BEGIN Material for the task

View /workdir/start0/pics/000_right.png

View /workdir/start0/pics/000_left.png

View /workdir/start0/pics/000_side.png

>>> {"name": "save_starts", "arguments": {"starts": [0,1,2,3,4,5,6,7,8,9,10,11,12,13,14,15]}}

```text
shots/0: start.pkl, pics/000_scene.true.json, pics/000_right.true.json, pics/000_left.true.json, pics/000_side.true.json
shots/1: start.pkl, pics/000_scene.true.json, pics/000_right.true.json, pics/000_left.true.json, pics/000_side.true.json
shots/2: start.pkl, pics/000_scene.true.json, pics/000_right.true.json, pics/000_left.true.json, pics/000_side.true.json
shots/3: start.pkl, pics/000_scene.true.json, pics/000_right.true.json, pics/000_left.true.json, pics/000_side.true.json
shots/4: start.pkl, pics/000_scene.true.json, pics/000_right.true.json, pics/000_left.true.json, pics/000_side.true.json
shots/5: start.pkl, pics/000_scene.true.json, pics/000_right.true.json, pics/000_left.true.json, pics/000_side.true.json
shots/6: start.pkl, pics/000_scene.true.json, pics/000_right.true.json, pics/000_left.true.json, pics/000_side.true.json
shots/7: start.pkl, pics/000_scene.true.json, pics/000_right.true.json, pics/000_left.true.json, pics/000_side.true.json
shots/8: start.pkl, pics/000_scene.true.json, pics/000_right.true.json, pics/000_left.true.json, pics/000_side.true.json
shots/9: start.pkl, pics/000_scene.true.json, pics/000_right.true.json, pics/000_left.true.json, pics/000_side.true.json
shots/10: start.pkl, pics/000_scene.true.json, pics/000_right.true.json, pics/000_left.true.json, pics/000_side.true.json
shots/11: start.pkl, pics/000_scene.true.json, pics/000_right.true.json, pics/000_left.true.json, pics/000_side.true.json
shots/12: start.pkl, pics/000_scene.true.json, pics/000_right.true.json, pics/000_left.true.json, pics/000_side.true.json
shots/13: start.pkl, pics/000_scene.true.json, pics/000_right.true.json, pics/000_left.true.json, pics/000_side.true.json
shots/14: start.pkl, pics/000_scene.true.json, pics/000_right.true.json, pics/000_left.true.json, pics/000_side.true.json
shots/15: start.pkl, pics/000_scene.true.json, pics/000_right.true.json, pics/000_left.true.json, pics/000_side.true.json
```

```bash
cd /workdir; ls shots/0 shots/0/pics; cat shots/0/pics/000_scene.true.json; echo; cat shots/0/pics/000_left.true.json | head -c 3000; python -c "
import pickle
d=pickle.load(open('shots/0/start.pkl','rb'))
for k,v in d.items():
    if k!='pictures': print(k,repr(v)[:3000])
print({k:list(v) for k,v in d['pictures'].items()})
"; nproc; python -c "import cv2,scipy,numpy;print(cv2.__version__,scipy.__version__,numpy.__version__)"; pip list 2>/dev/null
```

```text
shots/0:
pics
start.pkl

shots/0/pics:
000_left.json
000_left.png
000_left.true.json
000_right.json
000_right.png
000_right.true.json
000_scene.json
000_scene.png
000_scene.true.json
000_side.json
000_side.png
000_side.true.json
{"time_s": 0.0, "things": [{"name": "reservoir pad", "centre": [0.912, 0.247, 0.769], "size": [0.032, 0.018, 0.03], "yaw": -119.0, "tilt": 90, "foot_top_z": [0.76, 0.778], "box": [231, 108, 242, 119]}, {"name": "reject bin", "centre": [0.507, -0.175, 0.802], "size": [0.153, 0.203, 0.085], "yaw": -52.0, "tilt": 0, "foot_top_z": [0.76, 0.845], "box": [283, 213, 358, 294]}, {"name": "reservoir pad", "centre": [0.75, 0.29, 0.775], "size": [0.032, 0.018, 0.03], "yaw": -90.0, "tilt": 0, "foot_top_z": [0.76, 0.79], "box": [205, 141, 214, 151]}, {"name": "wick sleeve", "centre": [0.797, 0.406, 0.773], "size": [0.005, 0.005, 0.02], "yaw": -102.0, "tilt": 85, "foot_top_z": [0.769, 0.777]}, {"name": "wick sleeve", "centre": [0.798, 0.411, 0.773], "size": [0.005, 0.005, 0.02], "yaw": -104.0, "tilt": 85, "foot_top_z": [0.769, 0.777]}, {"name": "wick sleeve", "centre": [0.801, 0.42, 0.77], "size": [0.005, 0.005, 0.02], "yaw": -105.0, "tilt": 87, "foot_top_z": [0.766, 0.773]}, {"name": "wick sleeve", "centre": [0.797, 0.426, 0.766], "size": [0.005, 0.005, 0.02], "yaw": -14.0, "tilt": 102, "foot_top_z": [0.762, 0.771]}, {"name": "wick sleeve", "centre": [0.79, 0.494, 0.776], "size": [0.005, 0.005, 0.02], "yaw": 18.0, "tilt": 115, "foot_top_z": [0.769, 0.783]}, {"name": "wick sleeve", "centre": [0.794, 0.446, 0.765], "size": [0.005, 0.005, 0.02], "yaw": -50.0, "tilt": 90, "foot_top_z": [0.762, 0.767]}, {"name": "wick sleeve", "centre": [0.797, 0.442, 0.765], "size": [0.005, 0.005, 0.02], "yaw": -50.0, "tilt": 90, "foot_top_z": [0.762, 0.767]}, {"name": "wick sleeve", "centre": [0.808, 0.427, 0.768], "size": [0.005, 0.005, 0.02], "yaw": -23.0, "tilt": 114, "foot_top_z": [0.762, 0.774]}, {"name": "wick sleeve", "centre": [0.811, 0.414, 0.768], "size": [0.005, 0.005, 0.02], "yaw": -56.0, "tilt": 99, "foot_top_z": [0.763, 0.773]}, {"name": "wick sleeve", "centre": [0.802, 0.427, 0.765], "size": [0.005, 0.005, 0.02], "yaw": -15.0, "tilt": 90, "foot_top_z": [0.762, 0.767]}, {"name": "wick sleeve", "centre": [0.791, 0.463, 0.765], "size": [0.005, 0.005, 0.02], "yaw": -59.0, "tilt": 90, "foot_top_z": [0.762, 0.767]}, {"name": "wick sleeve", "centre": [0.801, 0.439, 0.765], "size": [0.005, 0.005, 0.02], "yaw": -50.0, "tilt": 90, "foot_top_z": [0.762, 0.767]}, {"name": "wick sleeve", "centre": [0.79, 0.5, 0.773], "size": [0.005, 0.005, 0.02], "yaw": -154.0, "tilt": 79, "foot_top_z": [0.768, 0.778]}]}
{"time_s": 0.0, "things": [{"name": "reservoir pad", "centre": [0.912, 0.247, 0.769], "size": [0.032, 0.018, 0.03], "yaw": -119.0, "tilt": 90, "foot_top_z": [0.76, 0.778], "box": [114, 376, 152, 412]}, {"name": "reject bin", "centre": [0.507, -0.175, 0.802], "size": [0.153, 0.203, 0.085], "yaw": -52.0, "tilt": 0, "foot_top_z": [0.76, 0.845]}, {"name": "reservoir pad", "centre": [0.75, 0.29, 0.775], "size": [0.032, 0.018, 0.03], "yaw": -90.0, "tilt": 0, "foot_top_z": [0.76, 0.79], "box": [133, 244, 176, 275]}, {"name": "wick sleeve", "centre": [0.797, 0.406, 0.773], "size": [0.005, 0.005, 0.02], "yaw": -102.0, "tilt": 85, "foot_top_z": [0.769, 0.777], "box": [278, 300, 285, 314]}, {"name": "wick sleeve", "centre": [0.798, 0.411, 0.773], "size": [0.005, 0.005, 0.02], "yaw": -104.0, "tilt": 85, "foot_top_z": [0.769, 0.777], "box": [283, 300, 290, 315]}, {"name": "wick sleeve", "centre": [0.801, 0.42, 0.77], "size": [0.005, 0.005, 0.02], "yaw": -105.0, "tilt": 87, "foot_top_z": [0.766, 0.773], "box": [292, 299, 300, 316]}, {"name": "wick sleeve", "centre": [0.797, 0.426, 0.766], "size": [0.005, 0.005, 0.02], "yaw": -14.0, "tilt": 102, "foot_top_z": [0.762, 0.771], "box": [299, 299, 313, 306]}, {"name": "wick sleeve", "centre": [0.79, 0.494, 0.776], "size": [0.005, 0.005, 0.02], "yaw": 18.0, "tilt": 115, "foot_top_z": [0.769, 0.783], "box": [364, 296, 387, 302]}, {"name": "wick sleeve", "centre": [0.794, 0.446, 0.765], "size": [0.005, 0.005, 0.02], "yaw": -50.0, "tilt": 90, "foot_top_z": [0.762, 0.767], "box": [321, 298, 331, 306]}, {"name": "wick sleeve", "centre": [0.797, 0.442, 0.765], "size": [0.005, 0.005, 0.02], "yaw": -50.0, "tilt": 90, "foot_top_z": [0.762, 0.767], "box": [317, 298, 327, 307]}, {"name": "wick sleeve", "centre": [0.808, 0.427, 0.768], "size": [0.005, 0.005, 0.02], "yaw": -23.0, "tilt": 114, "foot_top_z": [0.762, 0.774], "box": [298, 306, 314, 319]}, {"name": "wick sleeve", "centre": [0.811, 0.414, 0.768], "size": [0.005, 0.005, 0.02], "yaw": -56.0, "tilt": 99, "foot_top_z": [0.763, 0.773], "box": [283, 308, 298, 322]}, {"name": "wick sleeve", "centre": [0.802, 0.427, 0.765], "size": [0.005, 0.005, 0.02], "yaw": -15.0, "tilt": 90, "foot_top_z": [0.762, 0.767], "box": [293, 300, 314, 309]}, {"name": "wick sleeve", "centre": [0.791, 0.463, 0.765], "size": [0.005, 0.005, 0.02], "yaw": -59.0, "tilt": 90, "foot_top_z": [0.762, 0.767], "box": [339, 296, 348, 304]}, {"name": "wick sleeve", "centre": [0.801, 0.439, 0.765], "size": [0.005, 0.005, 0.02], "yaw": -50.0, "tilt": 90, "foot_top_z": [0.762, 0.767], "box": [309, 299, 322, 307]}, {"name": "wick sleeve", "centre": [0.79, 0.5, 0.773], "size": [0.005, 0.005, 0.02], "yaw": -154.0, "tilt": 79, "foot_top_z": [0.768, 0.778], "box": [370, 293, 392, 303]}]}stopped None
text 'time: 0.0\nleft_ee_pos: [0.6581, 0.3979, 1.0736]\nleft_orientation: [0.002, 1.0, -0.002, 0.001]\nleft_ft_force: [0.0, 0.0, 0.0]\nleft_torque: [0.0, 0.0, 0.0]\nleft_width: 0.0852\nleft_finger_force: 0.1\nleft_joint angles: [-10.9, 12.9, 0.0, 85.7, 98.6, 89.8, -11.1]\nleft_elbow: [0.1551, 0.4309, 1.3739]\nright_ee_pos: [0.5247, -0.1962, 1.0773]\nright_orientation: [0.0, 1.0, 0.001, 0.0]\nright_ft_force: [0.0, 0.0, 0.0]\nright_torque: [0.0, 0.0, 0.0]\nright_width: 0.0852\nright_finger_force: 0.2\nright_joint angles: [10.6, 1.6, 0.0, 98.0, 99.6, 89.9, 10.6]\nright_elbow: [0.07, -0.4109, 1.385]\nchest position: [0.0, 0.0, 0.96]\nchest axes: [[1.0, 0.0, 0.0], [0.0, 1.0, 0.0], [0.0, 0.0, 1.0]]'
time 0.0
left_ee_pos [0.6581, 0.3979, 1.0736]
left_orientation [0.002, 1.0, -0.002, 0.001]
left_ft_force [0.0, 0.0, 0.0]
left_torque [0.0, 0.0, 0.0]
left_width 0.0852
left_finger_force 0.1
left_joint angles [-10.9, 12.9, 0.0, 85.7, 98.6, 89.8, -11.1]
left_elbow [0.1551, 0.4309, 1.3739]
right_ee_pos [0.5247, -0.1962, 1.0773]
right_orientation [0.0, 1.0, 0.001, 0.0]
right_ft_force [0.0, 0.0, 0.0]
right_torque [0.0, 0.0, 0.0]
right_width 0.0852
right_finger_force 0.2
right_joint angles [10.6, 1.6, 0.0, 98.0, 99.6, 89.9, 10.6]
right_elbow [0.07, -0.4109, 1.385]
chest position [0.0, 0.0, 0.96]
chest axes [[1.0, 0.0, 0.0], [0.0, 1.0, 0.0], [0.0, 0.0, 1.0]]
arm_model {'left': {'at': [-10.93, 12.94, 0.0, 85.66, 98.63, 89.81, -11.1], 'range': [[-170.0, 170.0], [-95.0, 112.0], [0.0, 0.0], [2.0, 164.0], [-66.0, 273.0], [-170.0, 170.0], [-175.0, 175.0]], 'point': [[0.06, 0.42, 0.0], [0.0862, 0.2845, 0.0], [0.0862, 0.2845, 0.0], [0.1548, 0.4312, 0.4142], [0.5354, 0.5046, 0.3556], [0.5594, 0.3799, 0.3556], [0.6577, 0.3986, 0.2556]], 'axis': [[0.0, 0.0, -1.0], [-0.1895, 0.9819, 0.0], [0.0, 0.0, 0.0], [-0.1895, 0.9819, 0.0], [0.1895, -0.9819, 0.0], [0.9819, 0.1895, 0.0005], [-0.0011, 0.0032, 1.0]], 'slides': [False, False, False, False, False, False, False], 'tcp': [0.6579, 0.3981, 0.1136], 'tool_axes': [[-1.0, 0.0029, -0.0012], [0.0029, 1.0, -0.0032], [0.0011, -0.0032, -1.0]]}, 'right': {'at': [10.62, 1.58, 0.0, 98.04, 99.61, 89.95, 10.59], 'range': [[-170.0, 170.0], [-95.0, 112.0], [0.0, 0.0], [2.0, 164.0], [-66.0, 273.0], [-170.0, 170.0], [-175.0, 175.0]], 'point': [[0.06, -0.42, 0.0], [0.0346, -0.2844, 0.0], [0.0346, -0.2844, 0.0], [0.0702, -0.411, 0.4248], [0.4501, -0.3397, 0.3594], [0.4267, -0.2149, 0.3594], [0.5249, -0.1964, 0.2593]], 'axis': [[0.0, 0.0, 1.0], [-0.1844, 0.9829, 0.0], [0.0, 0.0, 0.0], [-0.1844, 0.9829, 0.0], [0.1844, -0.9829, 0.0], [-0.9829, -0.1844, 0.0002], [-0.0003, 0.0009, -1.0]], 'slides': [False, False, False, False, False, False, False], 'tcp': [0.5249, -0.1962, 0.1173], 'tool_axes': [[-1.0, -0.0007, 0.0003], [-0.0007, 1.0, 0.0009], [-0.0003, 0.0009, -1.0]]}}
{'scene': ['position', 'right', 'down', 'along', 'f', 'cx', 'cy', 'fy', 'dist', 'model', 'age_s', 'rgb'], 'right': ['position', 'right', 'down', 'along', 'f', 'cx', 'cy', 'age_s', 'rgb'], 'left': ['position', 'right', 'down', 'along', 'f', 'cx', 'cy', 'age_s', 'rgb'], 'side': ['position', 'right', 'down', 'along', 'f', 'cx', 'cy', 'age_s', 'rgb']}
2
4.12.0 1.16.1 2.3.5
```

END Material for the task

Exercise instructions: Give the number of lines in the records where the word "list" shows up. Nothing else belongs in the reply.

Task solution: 2